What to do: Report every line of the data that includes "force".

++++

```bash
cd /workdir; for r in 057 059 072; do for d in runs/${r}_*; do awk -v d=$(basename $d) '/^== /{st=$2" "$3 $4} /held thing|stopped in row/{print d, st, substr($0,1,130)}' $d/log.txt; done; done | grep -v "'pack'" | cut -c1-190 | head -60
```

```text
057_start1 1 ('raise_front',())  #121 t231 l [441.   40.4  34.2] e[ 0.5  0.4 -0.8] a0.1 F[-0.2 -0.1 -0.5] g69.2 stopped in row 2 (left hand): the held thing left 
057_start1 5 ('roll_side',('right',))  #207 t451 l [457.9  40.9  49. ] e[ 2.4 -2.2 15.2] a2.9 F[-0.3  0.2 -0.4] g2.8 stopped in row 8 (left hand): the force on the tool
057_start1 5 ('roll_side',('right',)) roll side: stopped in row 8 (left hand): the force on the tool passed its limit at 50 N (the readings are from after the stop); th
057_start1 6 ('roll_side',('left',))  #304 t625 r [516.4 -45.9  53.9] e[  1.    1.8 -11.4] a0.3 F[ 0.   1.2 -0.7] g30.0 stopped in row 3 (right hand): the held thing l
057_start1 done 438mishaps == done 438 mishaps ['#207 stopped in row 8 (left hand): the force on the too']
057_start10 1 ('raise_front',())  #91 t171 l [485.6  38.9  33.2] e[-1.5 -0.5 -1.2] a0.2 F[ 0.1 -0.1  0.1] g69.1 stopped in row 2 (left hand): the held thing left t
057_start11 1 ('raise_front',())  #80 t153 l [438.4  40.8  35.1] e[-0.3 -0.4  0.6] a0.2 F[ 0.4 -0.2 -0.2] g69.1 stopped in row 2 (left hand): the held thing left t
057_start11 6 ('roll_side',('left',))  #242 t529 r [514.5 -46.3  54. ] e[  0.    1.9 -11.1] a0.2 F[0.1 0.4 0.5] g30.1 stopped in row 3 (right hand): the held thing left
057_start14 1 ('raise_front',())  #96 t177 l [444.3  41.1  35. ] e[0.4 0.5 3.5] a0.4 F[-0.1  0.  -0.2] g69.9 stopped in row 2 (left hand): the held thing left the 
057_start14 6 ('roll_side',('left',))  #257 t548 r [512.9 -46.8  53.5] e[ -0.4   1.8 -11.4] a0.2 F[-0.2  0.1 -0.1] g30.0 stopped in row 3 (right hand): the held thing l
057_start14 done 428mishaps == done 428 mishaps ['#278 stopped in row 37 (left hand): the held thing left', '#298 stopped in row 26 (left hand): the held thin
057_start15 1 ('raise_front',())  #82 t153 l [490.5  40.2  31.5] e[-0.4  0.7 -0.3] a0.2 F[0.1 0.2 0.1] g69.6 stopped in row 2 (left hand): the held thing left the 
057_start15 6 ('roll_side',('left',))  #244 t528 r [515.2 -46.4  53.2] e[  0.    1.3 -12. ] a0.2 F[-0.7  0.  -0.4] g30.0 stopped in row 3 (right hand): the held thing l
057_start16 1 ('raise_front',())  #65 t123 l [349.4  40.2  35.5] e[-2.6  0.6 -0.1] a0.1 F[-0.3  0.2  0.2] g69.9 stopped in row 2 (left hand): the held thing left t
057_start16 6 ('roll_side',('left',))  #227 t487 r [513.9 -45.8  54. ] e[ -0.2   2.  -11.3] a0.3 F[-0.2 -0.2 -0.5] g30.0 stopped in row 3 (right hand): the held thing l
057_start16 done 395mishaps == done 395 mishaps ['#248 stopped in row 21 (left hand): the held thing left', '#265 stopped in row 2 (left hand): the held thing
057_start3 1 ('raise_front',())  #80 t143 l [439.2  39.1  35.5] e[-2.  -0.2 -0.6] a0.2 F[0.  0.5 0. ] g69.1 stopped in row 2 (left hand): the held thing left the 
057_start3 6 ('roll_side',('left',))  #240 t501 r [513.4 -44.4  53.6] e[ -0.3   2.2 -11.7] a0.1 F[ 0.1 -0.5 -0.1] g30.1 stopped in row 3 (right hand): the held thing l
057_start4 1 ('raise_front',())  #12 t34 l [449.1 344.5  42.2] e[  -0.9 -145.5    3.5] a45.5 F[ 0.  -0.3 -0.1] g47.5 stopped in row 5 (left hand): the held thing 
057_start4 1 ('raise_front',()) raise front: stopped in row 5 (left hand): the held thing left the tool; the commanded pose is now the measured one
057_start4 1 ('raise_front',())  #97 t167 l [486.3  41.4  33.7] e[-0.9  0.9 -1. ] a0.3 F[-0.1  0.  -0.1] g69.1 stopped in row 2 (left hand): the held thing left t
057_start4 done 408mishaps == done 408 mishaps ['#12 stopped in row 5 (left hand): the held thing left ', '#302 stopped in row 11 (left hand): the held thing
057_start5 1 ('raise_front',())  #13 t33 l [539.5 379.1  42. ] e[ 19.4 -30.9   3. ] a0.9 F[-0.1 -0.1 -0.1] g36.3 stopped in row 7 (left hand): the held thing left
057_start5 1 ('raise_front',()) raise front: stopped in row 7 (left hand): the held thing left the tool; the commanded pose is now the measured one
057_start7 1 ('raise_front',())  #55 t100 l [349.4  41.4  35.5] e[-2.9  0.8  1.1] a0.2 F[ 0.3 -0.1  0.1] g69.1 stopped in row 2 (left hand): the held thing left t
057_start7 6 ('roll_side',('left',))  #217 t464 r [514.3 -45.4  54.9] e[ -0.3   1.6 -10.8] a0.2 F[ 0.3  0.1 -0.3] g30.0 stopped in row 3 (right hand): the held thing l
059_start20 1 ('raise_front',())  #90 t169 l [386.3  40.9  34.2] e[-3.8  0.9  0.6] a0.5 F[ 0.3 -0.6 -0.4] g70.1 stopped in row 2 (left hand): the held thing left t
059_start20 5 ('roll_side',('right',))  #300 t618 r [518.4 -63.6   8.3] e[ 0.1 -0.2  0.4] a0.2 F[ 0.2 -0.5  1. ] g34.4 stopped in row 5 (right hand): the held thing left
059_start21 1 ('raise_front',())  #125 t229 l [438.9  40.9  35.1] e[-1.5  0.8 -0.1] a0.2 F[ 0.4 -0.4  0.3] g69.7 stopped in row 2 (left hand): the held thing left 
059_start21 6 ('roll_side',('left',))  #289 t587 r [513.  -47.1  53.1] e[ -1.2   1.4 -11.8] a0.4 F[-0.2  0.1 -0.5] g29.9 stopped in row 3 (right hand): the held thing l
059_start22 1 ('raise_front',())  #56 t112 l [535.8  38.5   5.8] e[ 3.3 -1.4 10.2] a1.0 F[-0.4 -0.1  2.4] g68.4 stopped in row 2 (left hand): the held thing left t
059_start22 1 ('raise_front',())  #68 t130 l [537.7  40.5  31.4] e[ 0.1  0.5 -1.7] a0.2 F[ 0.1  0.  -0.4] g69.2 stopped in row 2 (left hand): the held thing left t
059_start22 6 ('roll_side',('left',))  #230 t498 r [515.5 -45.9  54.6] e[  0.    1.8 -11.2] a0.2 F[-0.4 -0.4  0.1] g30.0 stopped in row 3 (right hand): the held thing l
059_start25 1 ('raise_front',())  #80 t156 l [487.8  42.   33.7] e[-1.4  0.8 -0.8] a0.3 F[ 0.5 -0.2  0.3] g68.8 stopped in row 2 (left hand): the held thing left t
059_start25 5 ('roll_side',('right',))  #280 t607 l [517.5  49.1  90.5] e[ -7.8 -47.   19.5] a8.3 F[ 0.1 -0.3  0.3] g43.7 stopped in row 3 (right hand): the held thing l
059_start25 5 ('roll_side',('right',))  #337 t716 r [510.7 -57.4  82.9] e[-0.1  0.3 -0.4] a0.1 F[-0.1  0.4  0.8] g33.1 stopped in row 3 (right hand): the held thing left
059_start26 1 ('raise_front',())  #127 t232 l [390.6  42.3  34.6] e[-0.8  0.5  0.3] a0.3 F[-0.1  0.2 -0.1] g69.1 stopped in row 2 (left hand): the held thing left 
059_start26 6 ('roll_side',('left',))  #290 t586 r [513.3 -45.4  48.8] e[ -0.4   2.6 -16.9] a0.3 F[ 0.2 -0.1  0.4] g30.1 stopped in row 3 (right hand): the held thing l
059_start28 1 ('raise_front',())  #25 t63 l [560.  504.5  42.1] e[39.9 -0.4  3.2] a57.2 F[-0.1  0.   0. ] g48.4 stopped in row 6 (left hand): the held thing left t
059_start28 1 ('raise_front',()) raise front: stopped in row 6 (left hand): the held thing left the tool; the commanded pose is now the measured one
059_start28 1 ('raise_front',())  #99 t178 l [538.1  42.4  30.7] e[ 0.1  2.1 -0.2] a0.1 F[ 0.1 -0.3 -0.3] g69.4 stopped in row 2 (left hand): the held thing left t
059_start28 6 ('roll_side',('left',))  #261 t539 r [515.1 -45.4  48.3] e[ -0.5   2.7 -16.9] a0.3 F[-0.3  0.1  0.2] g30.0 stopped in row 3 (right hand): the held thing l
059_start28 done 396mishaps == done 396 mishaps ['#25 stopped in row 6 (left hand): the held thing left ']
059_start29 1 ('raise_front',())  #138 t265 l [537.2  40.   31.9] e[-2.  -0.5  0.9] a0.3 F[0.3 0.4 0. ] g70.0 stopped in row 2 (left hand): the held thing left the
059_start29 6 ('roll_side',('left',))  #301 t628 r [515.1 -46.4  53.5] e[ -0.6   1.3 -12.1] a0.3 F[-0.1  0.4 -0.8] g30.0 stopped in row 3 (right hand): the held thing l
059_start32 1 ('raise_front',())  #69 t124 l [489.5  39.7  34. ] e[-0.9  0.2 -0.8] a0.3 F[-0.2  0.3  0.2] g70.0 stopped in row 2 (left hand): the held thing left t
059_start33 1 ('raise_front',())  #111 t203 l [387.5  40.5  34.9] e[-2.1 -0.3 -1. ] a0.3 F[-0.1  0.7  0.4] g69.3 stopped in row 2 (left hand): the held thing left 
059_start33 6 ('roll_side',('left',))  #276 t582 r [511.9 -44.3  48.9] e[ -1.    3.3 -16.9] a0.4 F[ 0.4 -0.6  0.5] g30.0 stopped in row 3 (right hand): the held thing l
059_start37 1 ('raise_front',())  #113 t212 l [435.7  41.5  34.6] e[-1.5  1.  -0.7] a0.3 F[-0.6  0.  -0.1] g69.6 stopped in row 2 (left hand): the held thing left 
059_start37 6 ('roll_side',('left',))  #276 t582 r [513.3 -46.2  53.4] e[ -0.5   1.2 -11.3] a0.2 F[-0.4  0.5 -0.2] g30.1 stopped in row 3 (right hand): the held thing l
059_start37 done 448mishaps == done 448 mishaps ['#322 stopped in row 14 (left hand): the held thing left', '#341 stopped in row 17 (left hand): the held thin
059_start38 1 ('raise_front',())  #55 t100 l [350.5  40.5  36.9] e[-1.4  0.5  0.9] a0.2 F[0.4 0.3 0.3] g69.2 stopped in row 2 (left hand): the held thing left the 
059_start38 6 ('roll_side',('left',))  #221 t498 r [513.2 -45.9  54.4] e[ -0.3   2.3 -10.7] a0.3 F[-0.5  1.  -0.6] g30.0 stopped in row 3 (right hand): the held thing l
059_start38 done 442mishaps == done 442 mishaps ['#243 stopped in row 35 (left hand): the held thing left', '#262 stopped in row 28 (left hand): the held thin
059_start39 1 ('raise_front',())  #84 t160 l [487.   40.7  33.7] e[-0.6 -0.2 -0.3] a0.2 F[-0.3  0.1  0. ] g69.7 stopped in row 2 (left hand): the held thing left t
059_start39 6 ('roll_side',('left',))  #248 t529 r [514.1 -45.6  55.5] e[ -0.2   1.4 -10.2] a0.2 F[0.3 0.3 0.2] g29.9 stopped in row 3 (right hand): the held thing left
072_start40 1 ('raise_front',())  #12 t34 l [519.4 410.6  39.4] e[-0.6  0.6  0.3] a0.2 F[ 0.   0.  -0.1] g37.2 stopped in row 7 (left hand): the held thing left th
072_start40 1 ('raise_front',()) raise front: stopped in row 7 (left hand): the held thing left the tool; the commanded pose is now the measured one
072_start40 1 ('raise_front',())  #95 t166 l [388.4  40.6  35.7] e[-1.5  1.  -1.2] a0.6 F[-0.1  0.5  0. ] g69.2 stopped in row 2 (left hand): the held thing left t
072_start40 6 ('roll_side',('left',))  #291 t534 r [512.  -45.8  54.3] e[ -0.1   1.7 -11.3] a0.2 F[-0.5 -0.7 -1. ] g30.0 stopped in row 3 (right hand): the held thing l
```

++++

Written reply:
057_start1 5 ('roll_side',('right',))  #207 t451 l [457.9  40.9  49. ] e[ 2.4 -2.2 15.2] a2.9 F[-0.3  0.2 -0.4] g2.8 stopped in row 8 (left hand): the force on the tool
057_start1 5 ('roll_side',('right',)) roll side: stopped in row 8 (left hand): the force on the tool passed its limit at 50 N (the readings are from after the stop); th
057_start1 done 438mishaps == done 438 mishaps ['#207 stopped in row 8 (left hand): the force on the too']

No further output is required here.